Spiritual excursion through the Path of the Dharma

Milka Bustamante @milkabustamante
· October 2018 · 5 min read · Venezuela · #venezuela

Calm! This isn't a religious post, I'm just going to talk about how through our philosophy of life we can transform common places into sublime spaces, like this place.

What I know about the creation of the Path of the Dharma is little, I only know that it is one of the sections in the back of El Morro hill.

This has stones of various sizes stacked on top of each other on the sides of the road, where you can connect with yourself and with that magical environment just closing your eyes.

It isn't a known tourist attraction but it is an obligatory step when you visit the hill in order to take a tour around it, since it is the only way in the area to go to the front of the place or return to the back.

The Path of the Dharma is composed, in addition to the stones stacked, by a sign that indicates the name of the road, and by species of seats made with trunks supported by rocks.

I don't know exactly how long ago they formed the path or who started it, what I know is that now represents a place of spiritual connection thanks to its location.

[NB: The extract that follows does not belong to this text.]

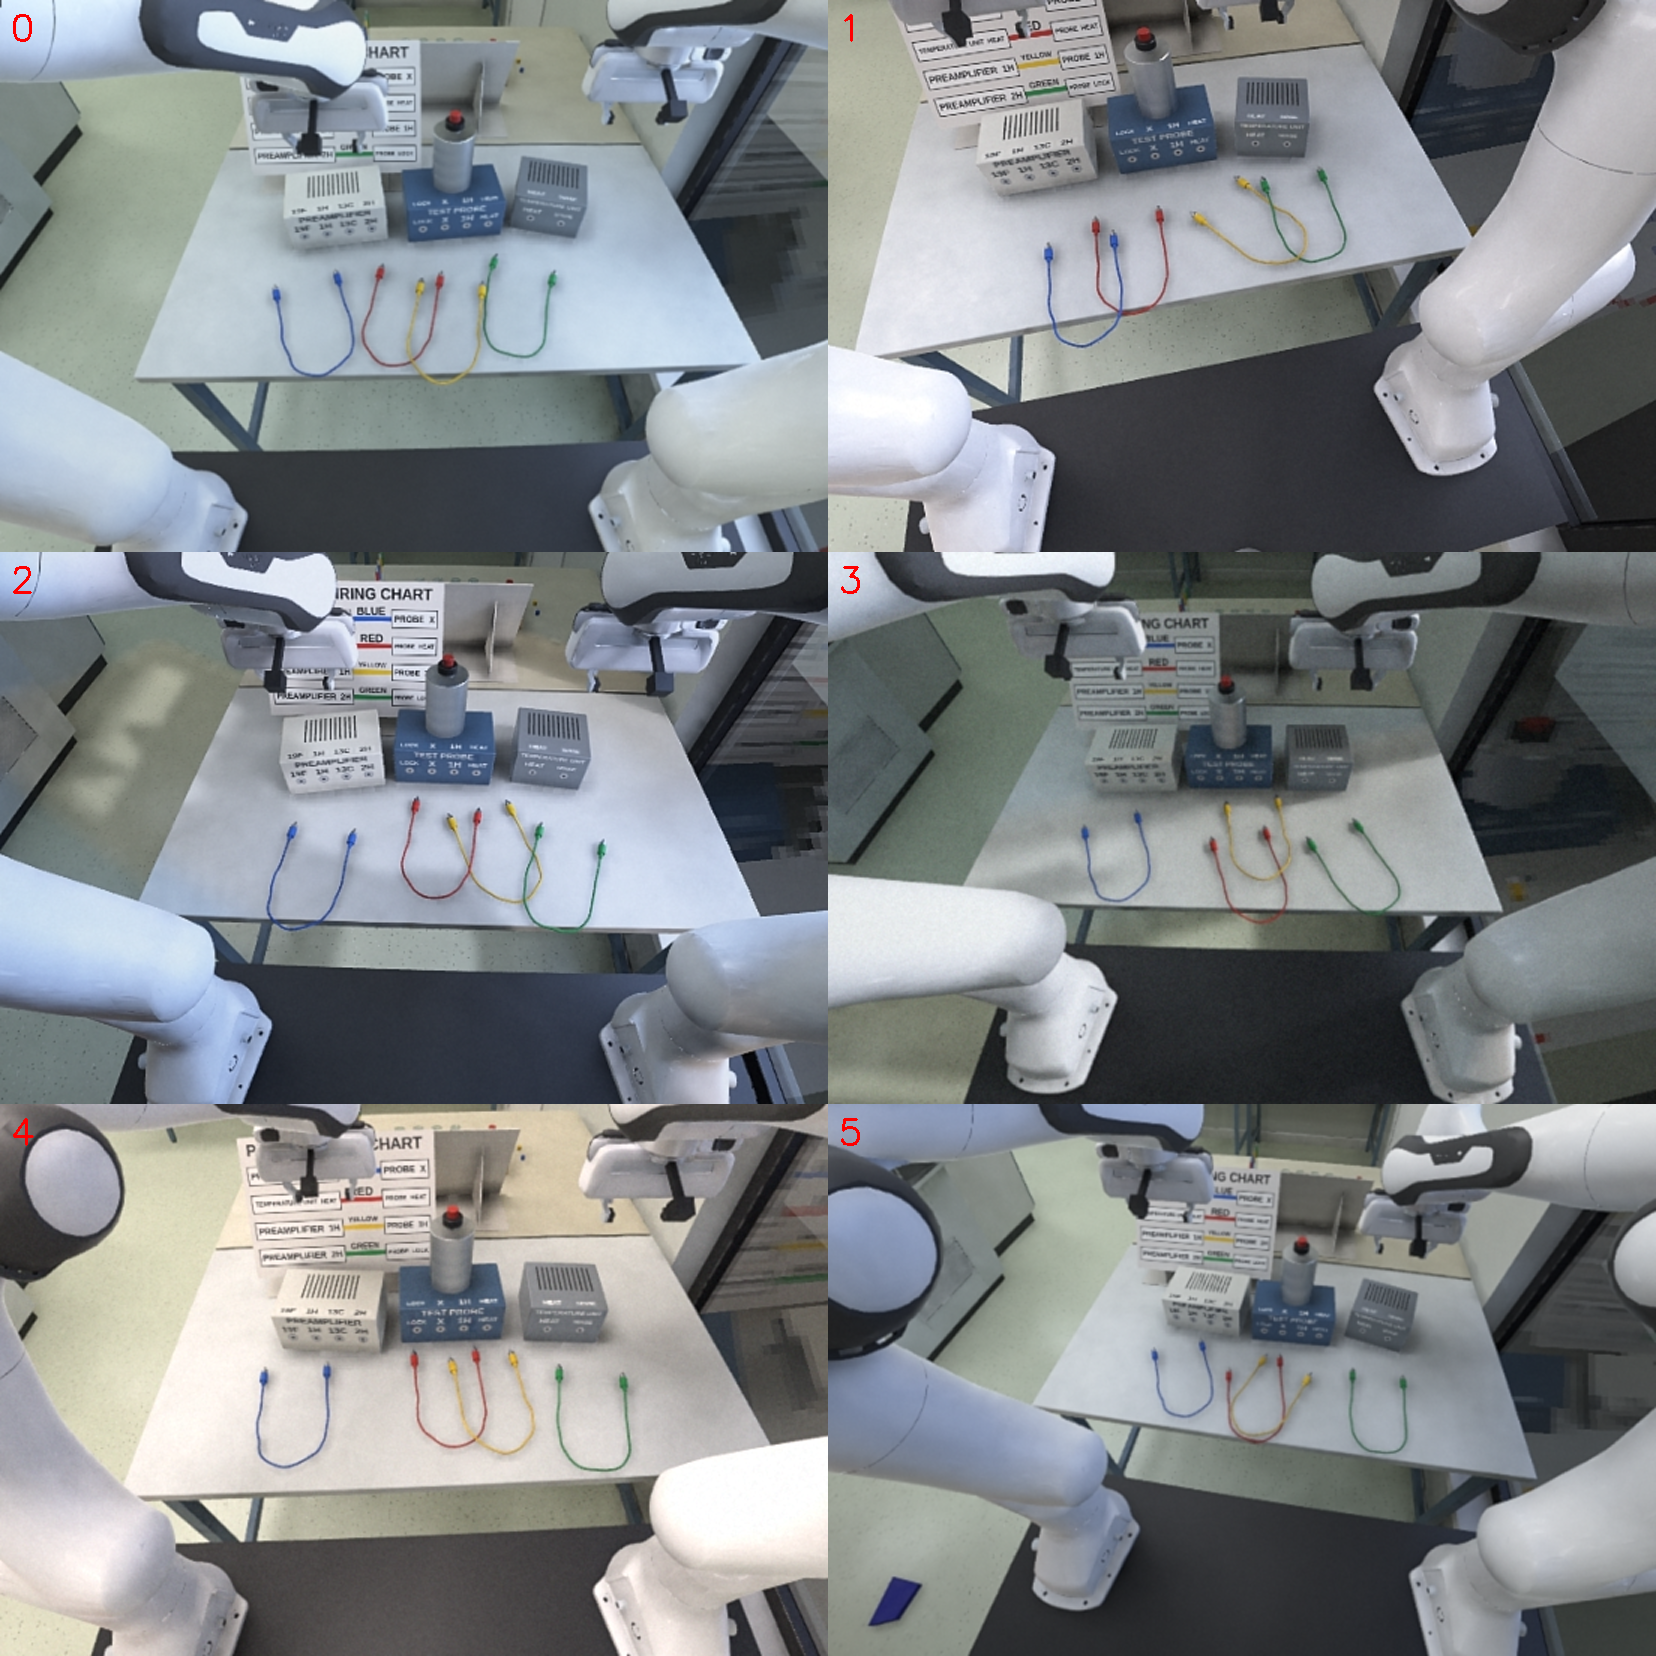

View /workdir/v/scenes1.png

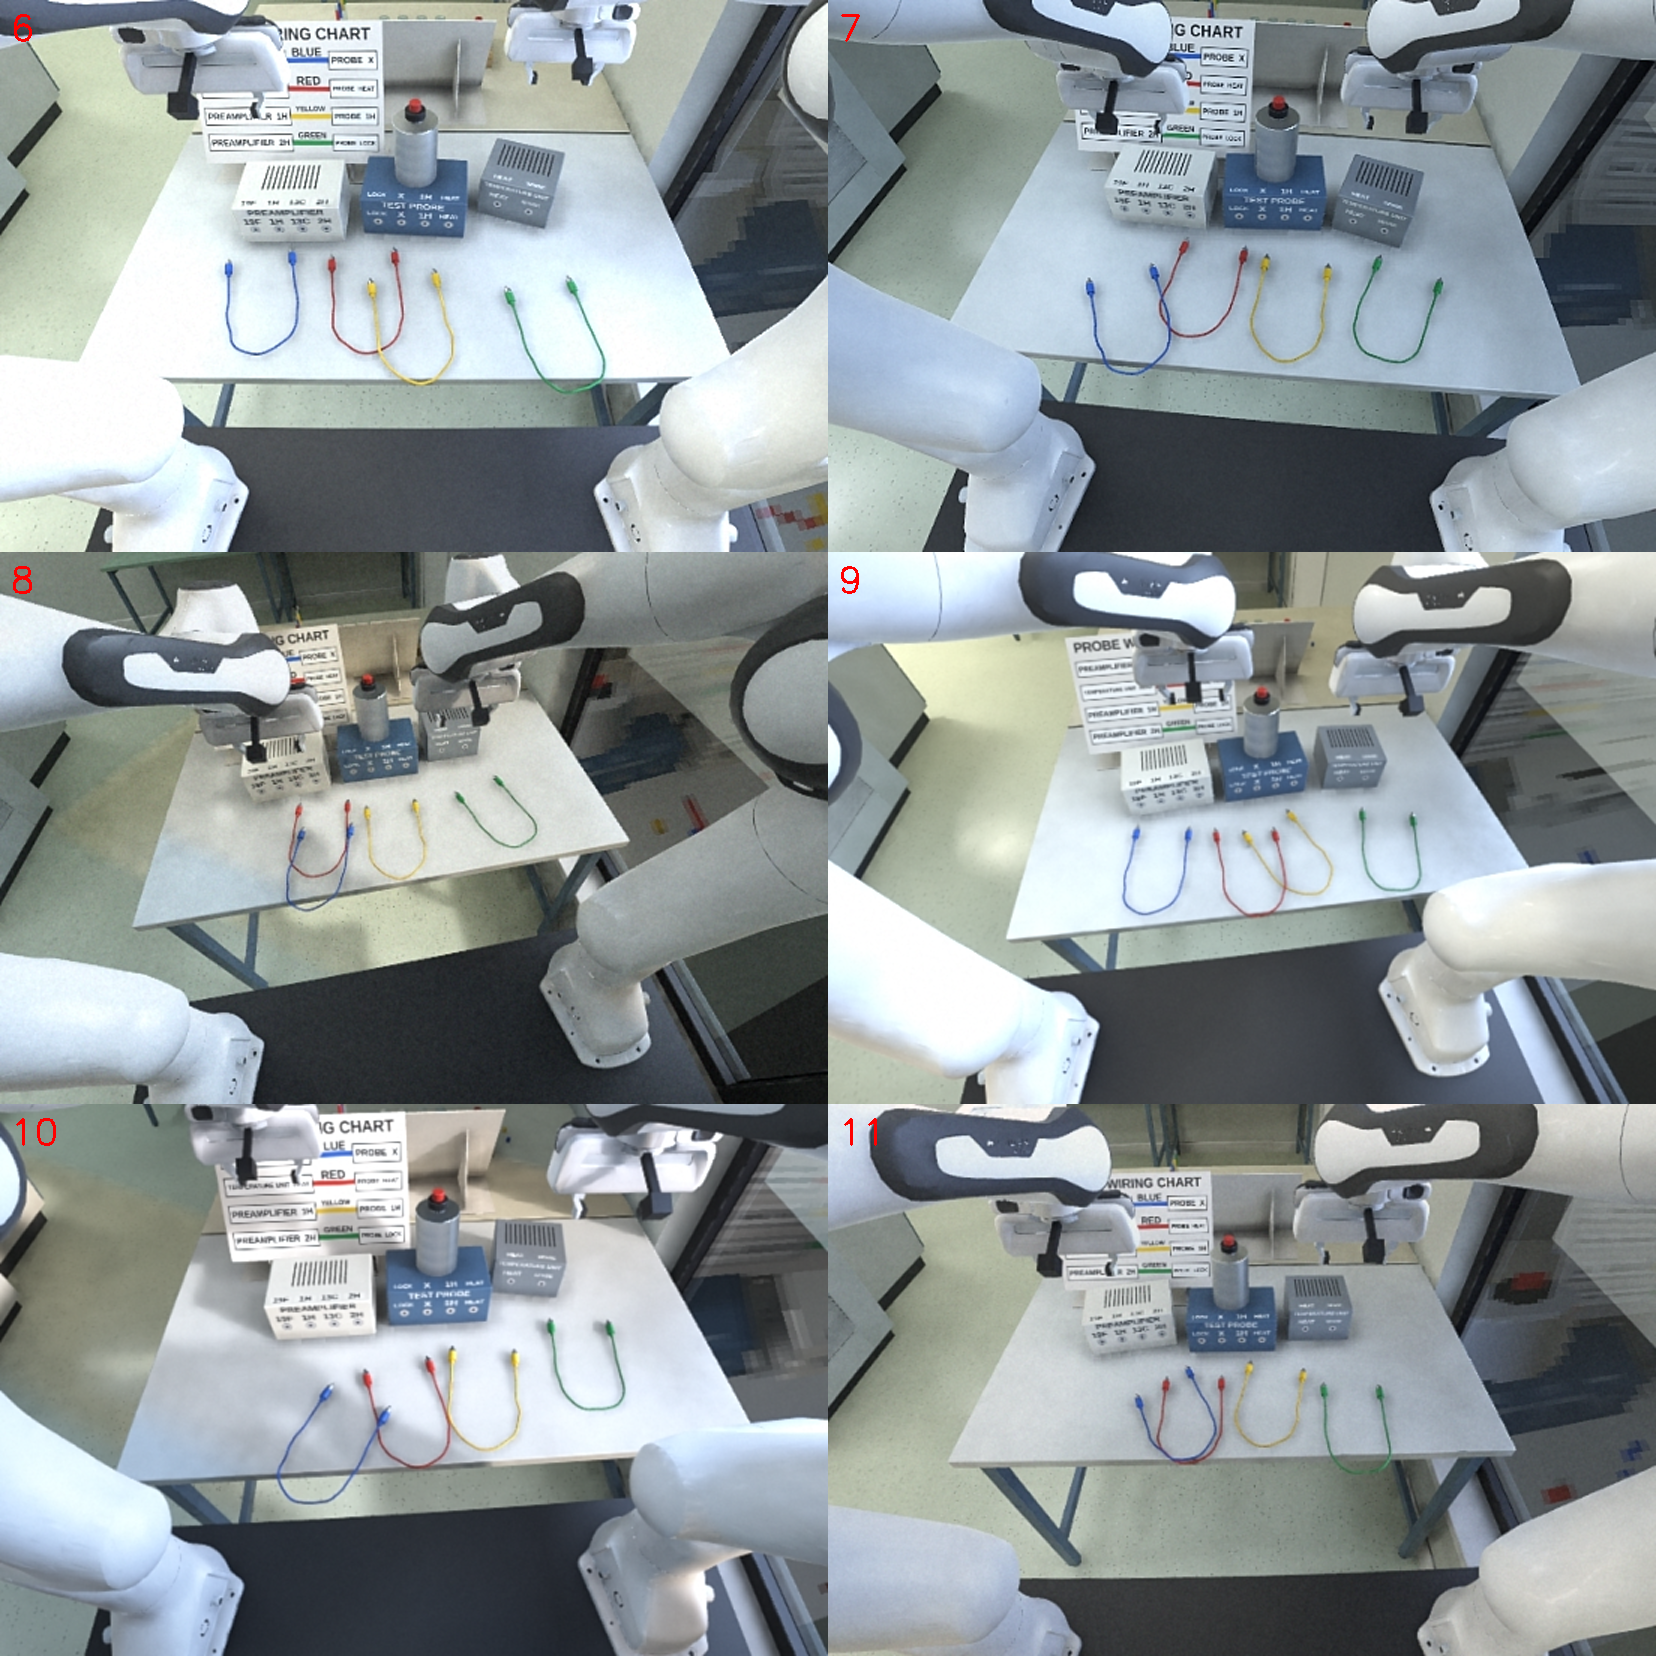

This is a narrow passage between the rock wall of the hill and the sea, where only the breeze and the waves crashing against the stones break the silence but generate peace.

💫 Transforming beliefs

In Anzoategui isn't common to stack stones, even this is the only public place I know where they have done it, and that is one of the reasons that makes the Path of the Dharma in such an attractive place, the other is its meaning .

At first glance it seems that its purpose is only to serve as ornament, but who began to balance these stones surely knew that more than an ornament, this activity has a spiritual and ancestral origin.

Both the name of this path and the practice of balancing stones were promoted through the Dharmic religions, all those philosophies born in India, which subsequently spread throughout the planet.

I understand that the word Dharma doesn't have a specific translation, each religion translates it differently.

Although basically it has the same meaning in all: it is the philosophy to assume the duty that must be fulfilled in life, and through of their practice to achieve "protection" from suffering.

Rock stacking also has different meanings in each culture. It mainly represents an encounter with the internal balance, while in other cultures they are used as offerings in exchange for protection, as road guides, for the travelers a way to say "I was here", and nowadays as an artistic activity in which there are techniques and modalities for stacking them.

And in the end all these practices have something in common: a positive effect on the human being, because even if you don't know its meaning, just by being among these eccentric stones in that incredible place, you can already perceive its magic.

Perhaps most of the people who travel through the Path of the Dharma don't know its meaning but still use it to establish a closer relationship with itself and with the environment.

We already know what this incredible place denotes, but if we detail what connotes we find that it literally suggests us to go down a path of harmony.

And there it becomes incredible how the creativity and faith of the human transforms their beliefs into special palpable means for those who only see with their eyes but have a bit more trouble with the soul.

🌱 Ecological impact

"Everything in excess is bad", that phrase applies to everything in life, even that which seems very good: as in this case balancing rocks.

When I saw them for the first time I never thought that this activity could be harmful to nature, even when I learned about its explanation.

I read some articles by ecologists that indicate that this practice can alter ecosystems if the stones are removed constantly.

They agree that various organisms live and feed on the rocks, and that when they are raised, their home is destroyed. On the other hand, when these stacks are excessive prevents the flora grows freely.

However, the stones balanced in El Morro are small, they are only distributed through this sector, so I don't think that in this case the ecosystem is being altered.

Perhaps the fact that the Dharma Path doesn't receive many tourists is what keeps it among the places little affected by human activity.

I mention all this just to generate a bit of awareness, so that the next time we stack stones we will not leave any living being homeless. If you are a traveler, the best way to leave your mark there is respecting nature.

If you ever make an excursion through the Dharma Path please take a few minutes to sit on one of the wooden benches or on the rocks, close your eyes and feel! Feel! Feel! The energy of this place is unparalleled.

📷 All the photographs are of my authorship and were captured with a Canon Rebel EOS T2i camera.